La composition probable du Brésil: Alisson; Eder Militão (ou Dani Alves), Marquinhos, Thiago Silva, Alex Sandro; Lucas Paqueta, Casemiro; Raphinha, Rodrygo, Vinicius; Richarlison.
Les infos bonus
La clé tactique: comment sortir du contre-pressing brésilien?
Le Brésil, ses stars, son talent fou, ses capacités techniques sans égales, ou presque. Et son sens de l’organisation. Surtout, ce qui a frappé le staff de l’équipe de Suisse (qui a assisté du stade à la victoire 2-0 contre la Serbie), c’est son contre-pressing. Autrement dit, sa capacité à récupérer le ballon immédiatement après la perte. Le temps de récupération moyen des Brésiliens sur ce premier match atteste de cette domination: 8,7 secondes. C’est un des meilleurs scores depuis le début de la compétition, qui plus est dans un schéma où le score a mis du temps pour se décanter.
«Le but sera bien sûr de sortir de cette pression», admettait Vincent Cavin, l’assistant de Murat Yakin, vendredi. «En théorie, tout est facile, mais s’ils jouent comme contre la Serbie, il sera très compliqué de faire un résultat», ajoutait-il. Parce que le Brésil s’organise avec le ballon en anticipant la perte. Un joueur est particulièrement important dans ce projet: Casemiro. Le milieu de Manchester United est le premier étage de la fusée à la perte de balle: il a récupéré dix ballons jeudi. Souvent, il suffit, même si la défense centrale composée de Marquinhos et Thiago Silva est là pour couvrir, le cas échéant, et à même de défendre en avançant.
La clé pour l’équipe de Suisse, c’est donc de sortir de cette pression immédiate. Sans quoi le risque de voir le Brésil s’installer dans son camp sur des séquences interminables.
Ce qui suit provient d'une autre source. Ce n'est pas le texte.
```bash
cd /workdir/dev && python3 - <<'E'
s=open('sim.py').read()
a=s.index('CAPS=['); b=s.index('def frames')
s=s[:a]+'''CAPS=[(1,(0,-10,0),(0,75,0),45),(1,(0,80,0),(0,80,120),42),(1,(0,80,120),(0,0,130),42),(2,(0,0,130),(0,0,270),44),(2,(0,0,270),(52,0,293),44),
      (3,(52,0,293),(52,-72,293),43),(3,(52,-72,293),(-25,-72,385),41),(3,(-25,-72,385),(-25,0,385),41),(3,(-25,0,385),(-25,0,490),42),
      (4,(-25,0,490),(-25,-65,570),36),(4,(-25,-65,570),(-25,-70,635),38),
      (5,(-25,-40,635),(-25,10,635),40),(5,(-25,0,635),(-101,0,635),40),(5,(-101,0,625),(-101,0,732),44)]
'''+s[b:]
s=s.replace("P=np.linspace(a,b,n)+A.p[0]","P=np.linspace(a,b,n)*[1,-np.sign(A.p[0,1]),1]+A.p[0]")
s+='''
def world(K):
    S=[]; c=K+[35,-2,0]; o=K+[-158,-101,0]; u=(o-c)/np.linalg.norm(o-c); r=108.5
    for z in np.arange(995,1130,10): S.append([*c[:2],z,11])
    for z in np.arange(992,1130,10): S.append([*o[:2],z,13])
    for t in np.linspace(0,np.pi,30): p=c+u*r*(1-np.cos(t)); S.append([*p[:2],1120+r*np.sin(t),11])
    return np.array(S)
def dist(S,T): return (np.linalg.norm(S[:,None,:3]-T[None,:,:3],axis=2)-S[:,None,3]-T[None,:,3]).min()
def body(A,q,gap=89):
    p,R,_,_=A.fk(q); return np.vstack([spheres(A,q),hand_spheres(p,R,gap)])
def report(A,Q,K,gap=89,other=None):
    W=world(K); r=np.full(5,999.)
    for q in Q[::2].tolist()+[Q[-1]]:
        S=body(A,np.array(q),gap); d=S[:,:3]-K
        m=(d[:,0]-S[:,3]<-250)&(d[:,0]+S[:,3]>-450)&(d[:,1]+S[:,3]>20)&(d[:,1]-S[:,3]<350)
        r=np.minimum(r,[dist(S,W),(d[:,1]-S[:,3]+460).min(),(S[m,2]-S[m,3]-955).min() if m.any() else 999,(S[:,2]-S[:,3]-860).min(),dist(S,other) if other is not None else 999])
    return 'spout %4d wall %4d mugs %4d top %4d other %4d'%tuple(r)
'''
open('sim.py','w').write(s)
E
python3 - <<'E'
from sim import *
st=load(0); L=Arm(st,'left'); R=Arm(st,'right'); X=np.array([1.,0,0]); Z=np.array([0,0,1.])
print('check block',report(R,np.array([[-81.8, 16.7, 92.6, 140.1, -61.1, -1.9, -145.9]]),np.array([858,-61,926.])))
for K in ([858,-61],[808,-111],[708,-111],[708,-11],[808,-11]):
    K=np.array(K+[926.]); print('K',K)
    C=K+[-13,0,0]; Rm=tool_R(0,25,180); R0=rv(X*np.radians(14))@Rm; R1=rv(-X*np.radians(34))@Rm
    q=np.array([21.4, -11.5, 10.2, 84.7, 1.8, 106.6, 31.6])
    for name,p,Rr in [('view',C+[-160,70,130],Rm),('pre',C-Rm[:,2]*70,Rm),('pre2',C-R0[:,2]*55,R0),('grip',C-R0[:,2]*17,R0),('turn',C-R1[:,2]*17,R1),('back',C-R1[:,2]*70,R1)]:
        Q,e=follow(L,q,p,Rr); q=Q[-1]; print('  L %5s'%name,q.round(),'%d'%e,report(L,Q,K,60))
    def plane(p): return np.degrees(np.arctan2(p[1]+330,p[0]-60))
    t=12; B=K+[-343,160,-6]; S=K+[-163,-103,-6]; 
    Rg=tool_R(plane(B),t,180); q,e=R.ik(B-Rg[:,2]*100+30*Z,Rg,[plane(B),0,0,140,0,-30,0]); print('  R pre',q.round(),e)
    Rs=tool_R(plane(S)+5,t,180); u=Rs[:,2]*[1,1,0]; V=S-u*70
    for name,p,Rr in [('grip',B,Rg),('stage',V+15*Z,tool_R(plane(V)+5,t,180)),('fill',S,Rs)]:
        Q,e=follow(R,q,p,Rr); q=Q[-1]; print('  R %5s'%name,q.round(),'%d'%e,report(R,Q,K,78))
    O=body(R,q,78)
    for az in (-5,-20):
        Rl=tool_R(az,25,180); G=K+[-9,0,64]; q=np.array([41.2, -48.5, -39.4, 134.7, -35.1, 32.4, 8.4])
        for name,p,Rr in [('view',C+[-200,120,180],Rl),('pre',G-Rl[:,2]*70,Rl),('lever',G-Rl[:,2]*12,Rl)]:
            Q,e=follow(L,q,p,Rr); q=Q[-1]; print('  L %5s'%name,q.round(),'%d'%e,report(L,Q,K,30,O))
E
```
Et qui peuvent régulièrement se terminer par une occasion ou, au moins, une situation chaude.
Comment y parvenir? En sortant le plus rapidement possible de la zone de pression. Cela ne signifie pas forcément jouer immédiatement de l’avant, sous peine de voir le ballon revenir d’autant plus vite. Une passe latérale, voire en retrait, peut suffire à se donner de l’air, pour ensuite sauter la pression. C’est exactement le type d’exercice pratiqué à l’entraînement de veille de match dimanche, sur le petit quart-d’heure accordé à la presse.
Ce n’est pas anodin: la Suisse s’est mise en situation de résister à la pression ces derniers jours. Et peut-être que, pour y parvenir, le rôle de Granit Xhaka sera capital. Plus proche il sera du ballon, mieux la Suisse peut s’en porter.